Dystroglycan is a cell membrane protein that binds to the extracellular matrix in a variety of mammalian tissues. The α-subunit of dystroglycan (αDG) is heavily glycosylated, including a special O-mannosyl glycoepitope, relying upon this unique glycosylation to bind its matrix ligands. A distinct group of muscular dystrophies results from specific hypoglycosylation of αDG, and they are frequently associated with central nervous system involvement, ranging from profound brain malformation to intellectual disability without evident morphological defects.
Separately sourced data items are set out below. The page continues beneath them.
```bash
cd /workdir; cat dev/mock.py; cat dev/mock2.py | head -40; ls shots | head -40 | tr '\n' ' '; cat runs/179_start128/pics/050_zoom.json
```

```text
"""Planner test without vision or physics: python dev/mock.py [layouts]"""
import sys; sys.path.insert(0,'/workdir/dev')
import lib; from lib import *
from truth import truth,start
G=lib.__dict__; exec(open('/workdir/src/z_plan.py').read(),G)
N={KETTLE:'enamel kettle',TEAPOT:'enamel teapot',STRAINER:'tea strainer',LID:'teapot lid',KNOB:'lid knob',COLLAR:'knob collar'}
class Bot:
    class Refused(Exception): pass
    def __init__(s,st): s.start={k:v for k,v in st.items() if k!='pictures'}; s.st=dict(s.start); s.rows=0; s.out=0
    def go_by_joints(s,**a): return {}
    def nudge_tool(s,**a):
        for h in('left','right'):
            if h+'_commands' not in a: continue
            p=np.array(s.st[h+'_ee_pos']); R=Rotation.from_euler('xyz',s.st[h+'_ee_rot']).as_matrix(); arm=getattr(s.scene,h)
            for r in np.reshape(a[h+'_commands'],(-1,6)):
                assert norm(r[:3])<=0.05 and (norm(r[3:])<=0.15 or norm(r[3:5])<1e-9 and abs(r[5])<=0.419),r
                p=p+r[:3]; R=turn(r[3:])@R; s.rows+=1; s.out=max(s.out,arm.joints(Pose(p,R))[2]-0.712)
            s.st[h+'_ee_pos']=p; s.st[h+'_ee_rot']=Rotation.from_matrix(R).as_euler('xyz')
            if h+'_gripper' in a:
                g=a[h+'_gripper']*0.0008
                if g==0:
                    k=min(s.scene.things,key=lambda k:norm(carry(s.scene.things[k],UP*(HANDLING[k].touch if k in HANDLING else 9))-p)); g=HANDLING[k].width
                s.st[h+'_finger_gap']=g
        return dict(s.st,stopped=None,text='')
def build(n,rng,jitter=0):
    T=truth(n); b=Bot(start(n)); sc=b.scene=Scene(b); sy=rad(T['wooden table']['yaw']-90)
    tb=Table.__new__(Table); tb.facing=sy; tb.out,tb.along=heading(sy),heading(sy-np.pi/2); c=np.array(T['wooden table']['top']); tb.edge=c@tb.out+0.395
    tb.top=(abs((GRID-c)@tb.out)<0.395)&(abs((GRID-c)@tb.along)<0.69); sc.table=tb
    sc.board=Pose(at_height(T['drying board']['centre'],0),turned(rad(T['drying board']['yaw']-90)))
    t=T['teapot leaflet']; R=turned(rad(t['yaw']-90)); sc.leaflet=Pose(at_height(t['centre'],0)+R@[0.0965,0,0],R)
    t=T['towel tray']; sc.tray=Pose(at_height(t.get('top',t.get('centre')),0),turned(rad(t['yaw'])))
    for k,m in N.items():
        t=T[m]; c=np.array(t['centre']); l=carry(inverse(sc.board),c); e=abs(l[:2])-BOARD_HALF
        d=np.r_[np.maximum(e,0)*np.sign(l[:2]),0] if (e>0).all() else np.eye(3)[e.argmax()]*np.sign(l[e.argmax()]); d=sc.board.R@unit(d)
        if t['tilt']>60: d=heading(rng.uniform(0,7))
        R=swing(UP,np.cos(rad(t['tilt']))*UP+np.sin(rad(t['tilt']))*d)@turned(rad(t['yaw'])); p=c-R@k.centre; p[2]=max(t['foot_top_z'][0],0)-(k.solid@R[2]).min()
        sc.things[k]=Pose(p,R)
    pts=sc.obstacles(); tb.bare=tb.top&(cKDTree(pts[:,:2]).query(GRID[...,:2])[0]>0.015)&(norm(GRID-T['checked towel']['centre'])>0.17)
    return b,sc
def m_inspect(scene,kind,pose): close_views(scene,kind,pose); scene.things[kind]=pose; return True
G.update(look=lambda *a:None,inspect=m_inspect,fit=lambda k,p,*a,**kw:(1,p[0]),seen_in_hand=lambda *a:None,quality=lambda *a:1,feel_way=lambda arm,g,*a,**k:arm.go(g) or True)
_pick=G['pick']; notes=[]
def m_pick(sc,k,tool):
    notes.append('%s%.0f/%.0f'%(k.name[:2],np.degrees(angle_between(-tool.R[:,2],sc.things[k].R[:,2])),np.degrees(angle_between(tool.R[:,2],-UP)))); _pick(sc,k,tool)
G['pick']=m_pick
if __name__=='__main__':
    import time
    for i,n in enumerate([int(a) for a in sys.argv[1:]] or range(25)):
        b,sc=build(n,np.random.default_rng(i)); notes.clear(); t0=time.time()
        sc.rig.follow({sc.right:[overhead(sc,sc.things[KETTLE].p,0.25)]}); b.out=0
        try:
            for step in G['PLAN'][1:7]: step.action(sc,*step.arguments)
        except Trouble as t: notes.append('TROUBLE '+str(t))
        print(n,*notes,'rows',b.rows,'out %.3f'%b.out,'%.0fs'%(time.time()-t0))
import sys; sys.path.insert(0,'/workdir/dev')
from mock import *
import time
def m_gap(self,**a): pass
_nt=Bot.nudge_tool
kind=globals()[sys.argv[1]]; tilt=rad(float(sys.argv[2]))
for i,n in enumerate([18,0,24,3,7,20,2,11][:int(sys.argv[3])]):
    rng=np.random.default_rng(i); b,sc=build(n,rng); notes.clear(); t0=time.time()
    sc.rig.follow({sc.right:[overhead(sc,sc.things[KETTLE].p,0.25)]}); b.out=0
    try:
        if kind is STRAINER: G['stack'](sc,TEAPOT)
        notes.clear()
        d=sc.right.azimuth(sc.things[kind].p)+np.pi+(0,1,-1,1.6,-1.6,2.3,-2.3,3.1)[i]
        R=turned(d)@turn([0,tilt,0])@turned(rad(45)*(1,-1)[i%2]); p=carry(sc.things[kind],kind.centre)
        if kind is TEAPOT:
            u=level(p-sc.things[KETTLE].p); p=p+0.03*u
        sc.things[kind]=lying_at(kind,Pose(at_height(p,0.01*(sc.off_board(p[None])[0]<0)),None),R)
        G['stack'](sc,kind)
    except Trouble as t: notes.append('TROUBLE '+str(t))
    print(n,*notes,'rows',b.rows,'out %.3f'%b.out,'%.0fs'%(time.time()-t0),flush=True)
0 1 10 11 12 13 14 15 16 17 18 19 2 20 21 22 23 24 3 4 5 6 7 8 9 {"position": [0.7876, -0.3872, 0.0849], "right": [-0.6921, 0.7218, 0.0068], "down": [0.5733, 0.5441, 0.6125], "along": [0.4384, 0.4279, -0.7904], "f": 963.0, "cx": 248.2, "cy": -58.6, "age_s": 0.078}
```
There is an expanding literature addressing the function of αDG in the nervous system, with recent reports demonstrating important roles in brain development and in the maintenance of neuronal synapses. Much of these data are derived from an increasingly rich array of experimental animal models. This Review aims to synthesize the information from such diverse models, formulating an up-to-date understanding about the various functions of αDG in neurons and glia of the central and peripheral nervous systems. Where possible, we integrate these data with our knowledge of the human disorders to promote translation from basic mechanistic findings to clinical therapies that take the neural phenotypes into account.

Summary: Dystroglycan is a ubiquitous matrix receptor linked to brain and muscle disease. Unraveling the functions of this protein will inform basic and translational research on neural development and muscular dystrophies.